2006 WI App 40, 711 N.W.2d 672, 290 Wis. 2d 474, 2006 Wisc. App. LEXIS 189
CourtCourt of Appeals of Wisconsin
DecidedFebruary 28, 2006
Docket2005AP221
StatusPublished
Cited by5 cases

This text of 2006 WI App 40 (D.M.K., Inc. v. Town of Pittsfield) is published on Counsel Stack Legal Research, covering Court of Appeals of Wisconsin primary law. Counsel Stack provides free access to over 12 million legal documents including statutes, case law, regulations, and constitutions.

Bluebook
D.M.K., Inc. v. Town of Pittsfield, 2006 WI App 40, 711 N.W.2d 672, 290 Wis. 2d 474, 2006 Wisc. App. LEXIS 189 (Wis. Ct. App. 2006).

Opinion

CANE, C.J.

¶ 1. D.M.K., Inc. appeals a grant of summary judgment in favor of the Town of Pittsfield. As a disappointed bidder for municipal road construction projects, D.M.K. claims that the Town failed to comply with applicable statutes and that the circuit court incorrectly limited the types of damages available. We affirm the circuit court's grant of summary judgment.

FACTS

¶ 2. On May 13, 2003, the Pittsfield town board reviewed bids for several road construction projects. Altogether, there were four projects, referred to as Pineview, Robin, Hillside, and Sunnybrook. During the meeting, the board awarded contracts for three of the projects, with the Sunnybrook project being reserved for later.

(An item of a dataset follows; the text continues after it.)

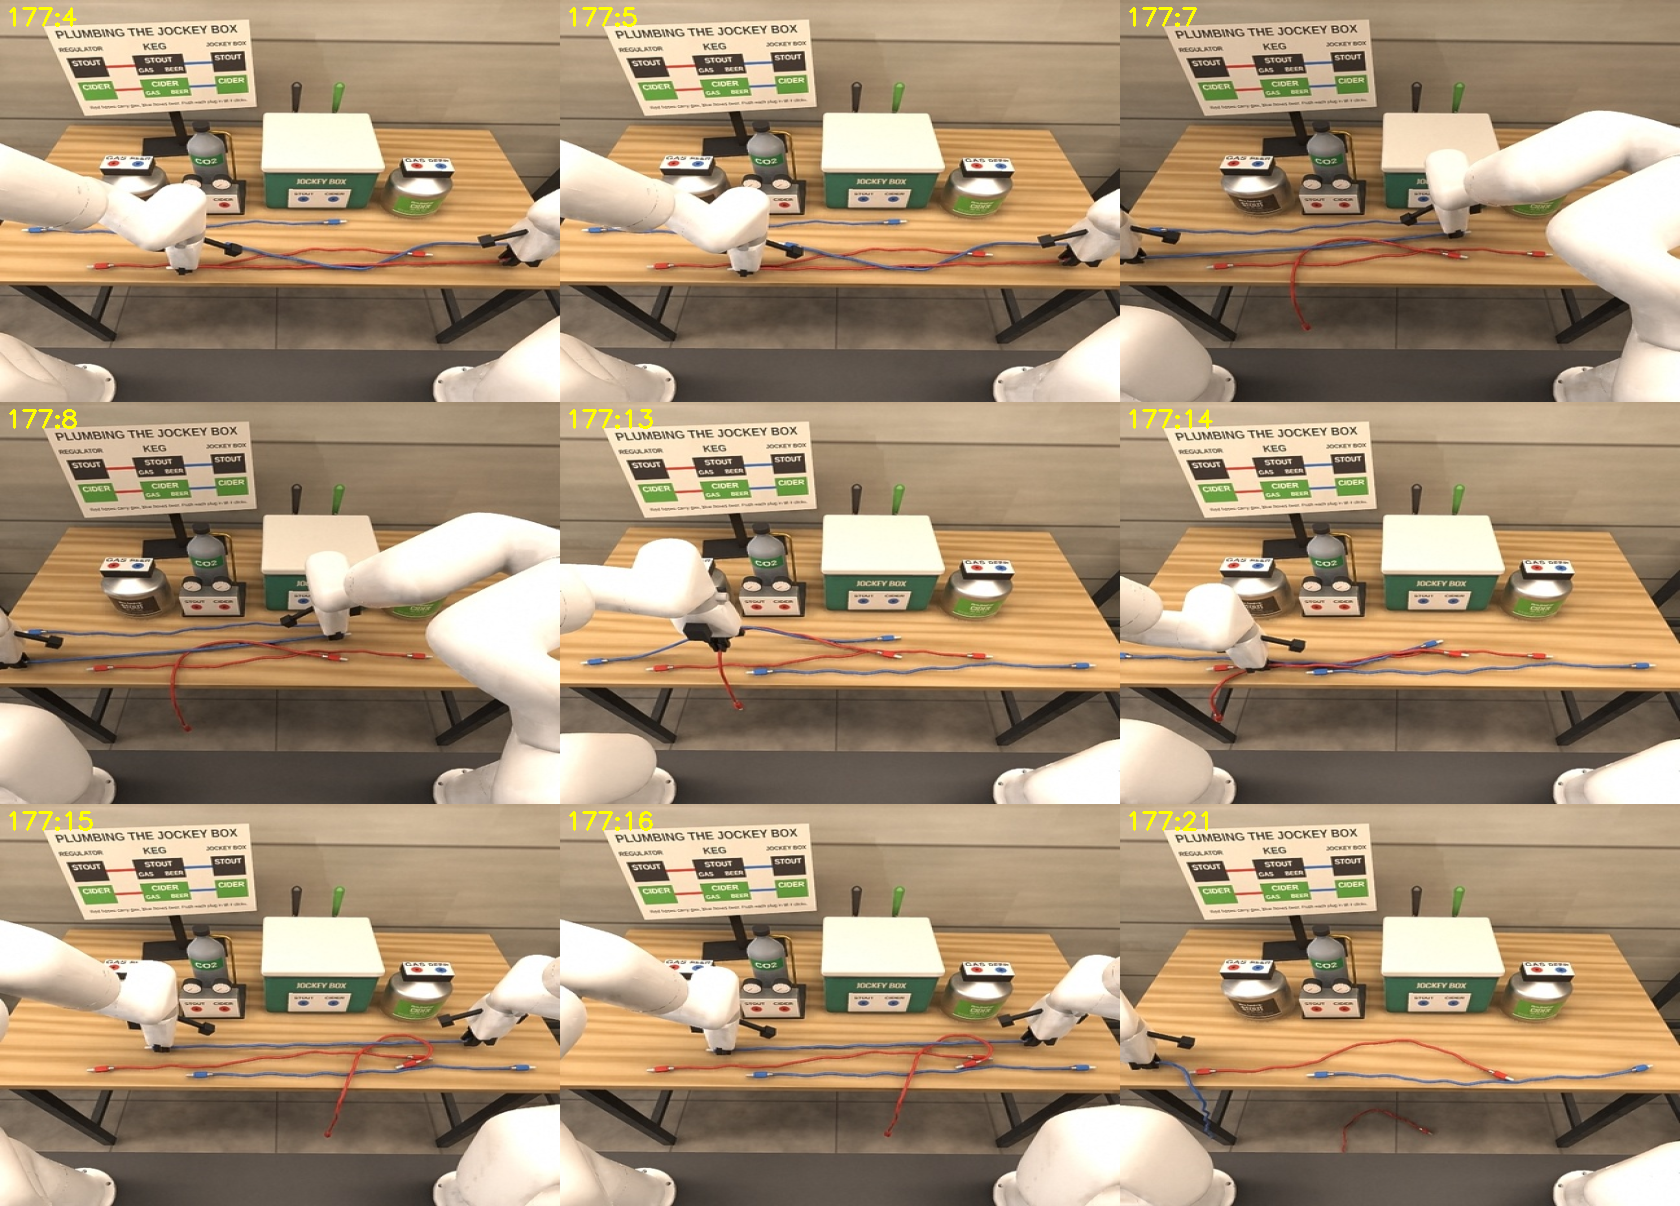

¶ 3. D.M.K. bid on all the projects and was the lowest bidder for each one. The town chairperson, Dawn Kelm, began discussion of the bids by noting that D.M.K had not been awarded another contract, referred to as White Pine, on an earlier occasion.

¶ 4. Jon Anderson, the Town's attorney, expressed concerns about D.M.K. because of problems with an earlier project. He noted an instance where gravel was left on the road, creating a safety hazard. The sheriffs department asked that the gravel be removed, but the Town was unable to reach D.M.K. The gravel was ultimately removed by a town resident. Also noted was an instance where new asphalt was damaged while shouldering on a hot day shortly after being paved. Kelm referred to the inexperience of several D.M.K. *478 workers, who often worked without supervision. On one occasion, Kelm stopped work on a project because an inexperienced worker was not being supervised.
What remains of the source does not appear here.